Category Archives: Life

New Show

I’ve been casting around for some new (old) series Television to watch when I exercise, now that I’m all done with Buffy. (There’s Angel, I suppose.) Anyway, I tried StarGate and Babylon 5 and they both were, uh, not things I wish to pursue. Battlestar Galactica was only slightly better.

Then I decided to try Star Trek: Enterprise.

ST:E Credits

It’s not half bad. It’s certainly better than the Star Trek: TNG and its sequels (but that’s not saying much). (When I lived in New Jersey, I actually met someone who not only thought TNG was better than TOS, but he wrote a book arguing that proposition.

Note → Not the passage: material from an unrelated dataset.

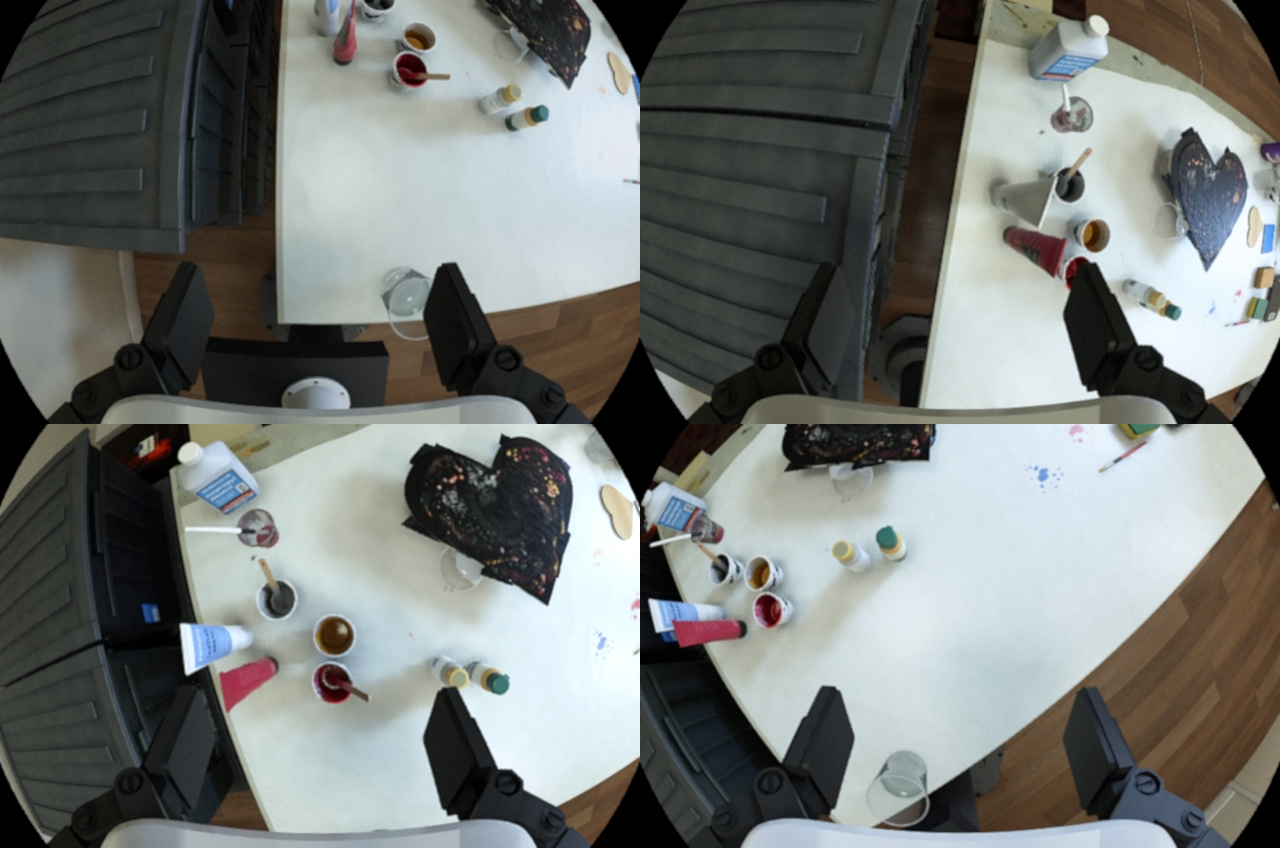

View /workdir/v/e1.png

Is this a great country, or what?)

Rain!

Look at this!

Rain!

An un-retouched screen capture of my Mac’s dashboard weather widget. We haven’t had rain since August 31/September 1.

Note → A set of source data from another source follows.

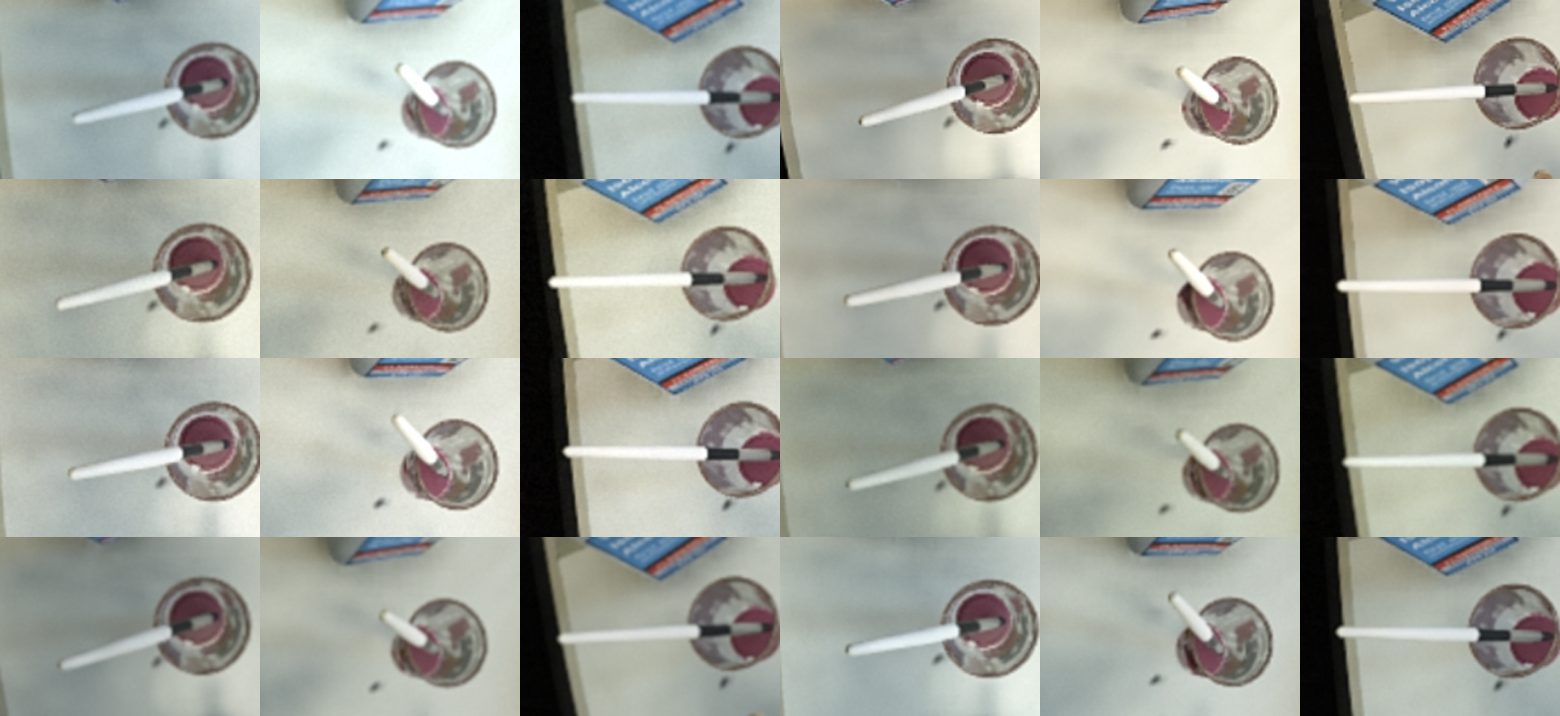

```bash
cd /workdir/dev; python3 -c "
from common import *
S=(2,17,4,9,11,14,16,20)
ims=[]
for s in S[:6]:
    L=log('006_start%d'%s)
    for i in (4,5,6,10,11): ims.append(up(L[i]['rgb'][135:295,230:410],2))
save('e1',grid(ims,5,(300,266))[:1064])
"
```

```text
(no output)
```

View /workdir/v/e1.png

Update: the paper says we got 2.24 inches — whoa! That’s about 3/4 of our annual supply.

ScanSnap S510M

One of the relatives I saw over Thanksgiving is an attorney. He was telling me all the ways I could leverage the internet to promote the church I serve. Most of it was what you’d expect (“start a blog”, “post your sermons as podcasts”) but the surprising one was this pitch he gave me for a Fujitsu ScanSnap. He basically shuffles paper for a living and the ScanSnap is one reason he can rack up so many billable hours.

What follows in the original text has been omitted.